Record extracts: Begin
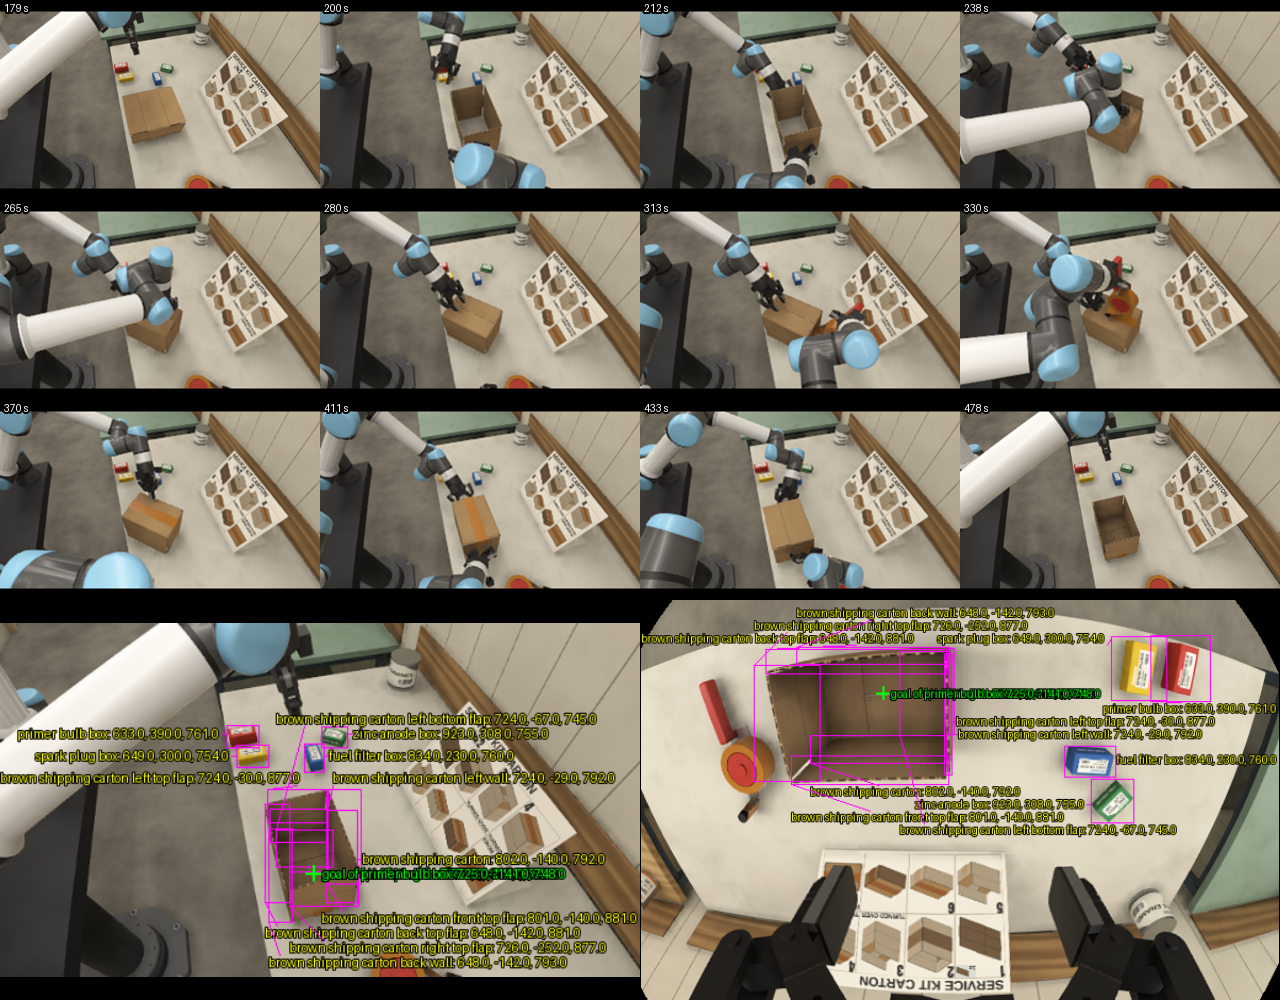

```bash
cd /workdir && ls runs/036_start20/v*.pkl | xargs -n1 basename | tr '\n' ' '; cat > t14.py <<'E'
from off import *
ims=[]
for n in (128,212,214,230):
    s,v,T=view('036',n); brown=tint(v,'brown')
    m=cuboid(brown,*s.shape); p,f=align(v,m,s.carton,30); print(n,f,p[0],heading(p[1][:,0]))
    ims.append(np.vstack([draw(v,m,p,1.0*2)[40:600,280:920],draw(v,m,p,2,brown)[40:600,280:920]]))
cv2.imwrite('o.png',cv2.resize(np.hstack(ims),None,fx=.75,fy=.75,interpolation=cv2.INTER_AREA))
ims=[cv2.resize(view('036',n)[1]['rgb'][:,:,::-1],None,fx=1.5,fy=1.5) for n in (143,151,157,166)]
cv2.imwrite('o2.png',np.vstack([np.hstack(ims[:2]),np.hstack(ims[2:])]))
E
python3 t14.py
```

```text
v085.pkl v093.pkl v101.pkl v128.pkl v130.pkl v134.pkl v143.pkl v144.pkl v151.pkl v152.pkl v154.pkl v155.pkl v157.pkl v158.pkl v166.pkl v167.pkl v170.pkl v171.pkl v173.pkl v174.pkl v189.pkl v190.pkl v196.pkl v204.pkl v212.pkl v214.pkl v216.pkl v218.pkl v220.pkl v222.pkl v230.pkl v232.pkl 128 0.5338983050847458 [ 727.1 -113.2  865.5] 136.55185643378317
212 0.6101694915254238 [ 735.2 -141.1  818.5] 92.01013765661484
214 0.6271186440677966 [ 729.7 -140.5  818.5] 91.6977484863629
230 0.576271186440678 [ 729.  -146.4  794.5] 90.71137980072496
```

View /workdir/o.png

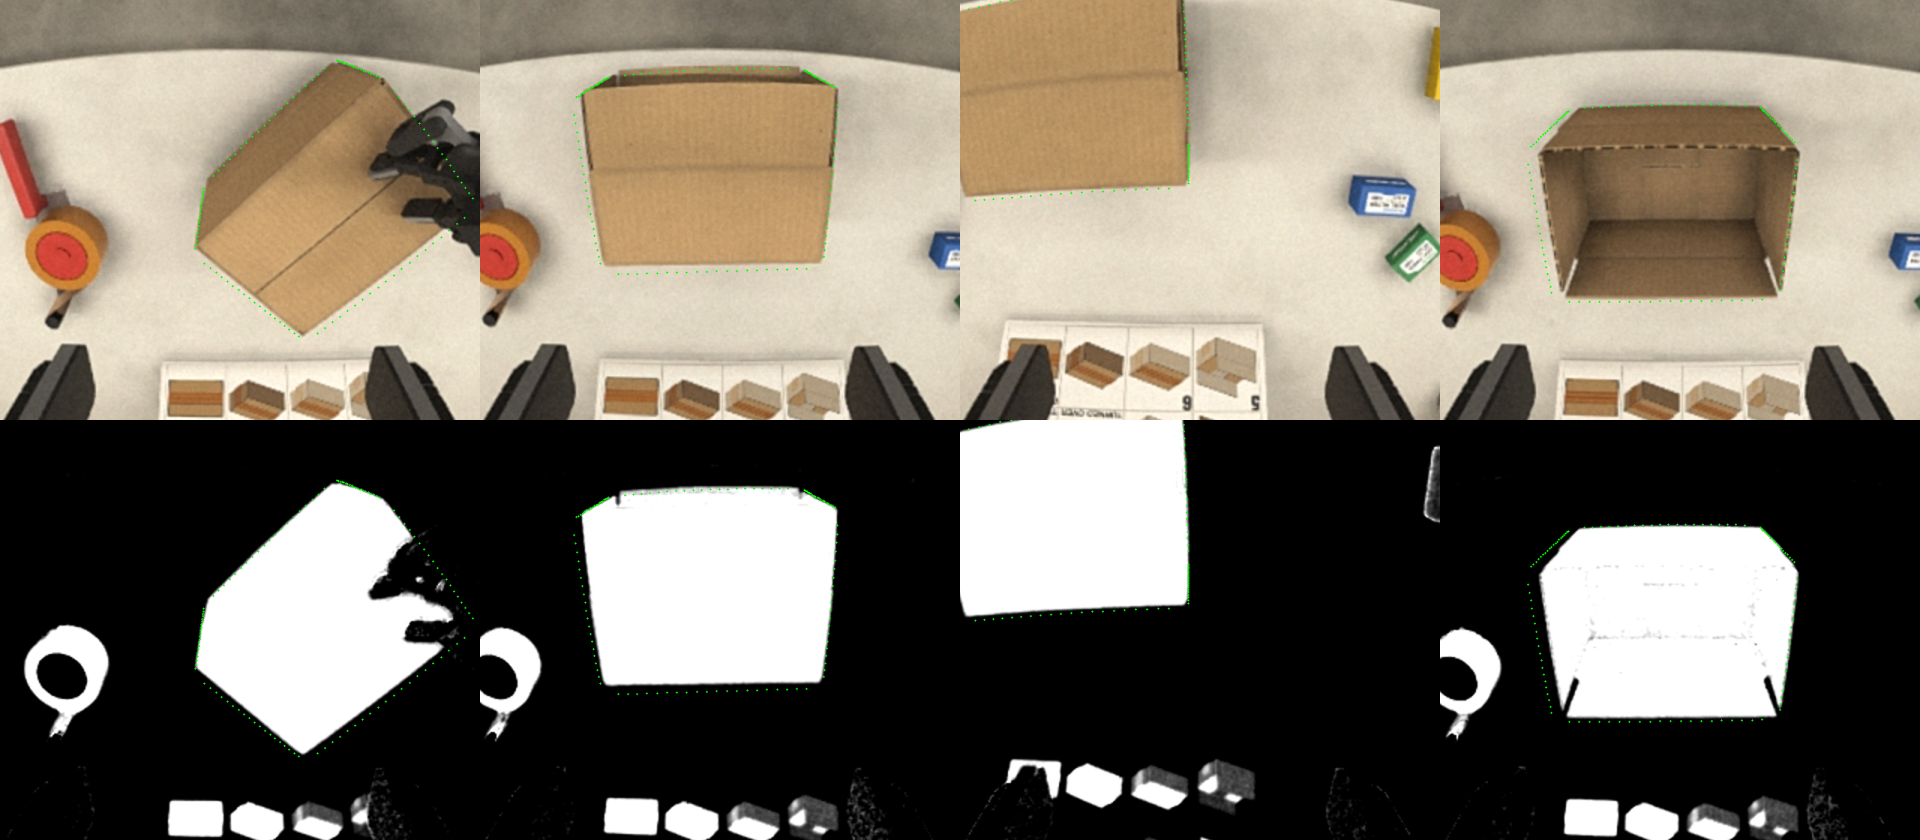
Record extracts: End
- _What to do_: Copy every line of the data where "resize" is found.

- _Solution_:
cv2.imwrite('o.png',cv2.resize(np.hstack(ims),None,fx=.75,fy=.75,interpolation=cv2.INTER_AREA))
ims=[cv2.resize(view('036',n)[1]['rgb'][:,:,::-1],None,fx=1.5,fy=1.5) for n in (143,151,157,166)]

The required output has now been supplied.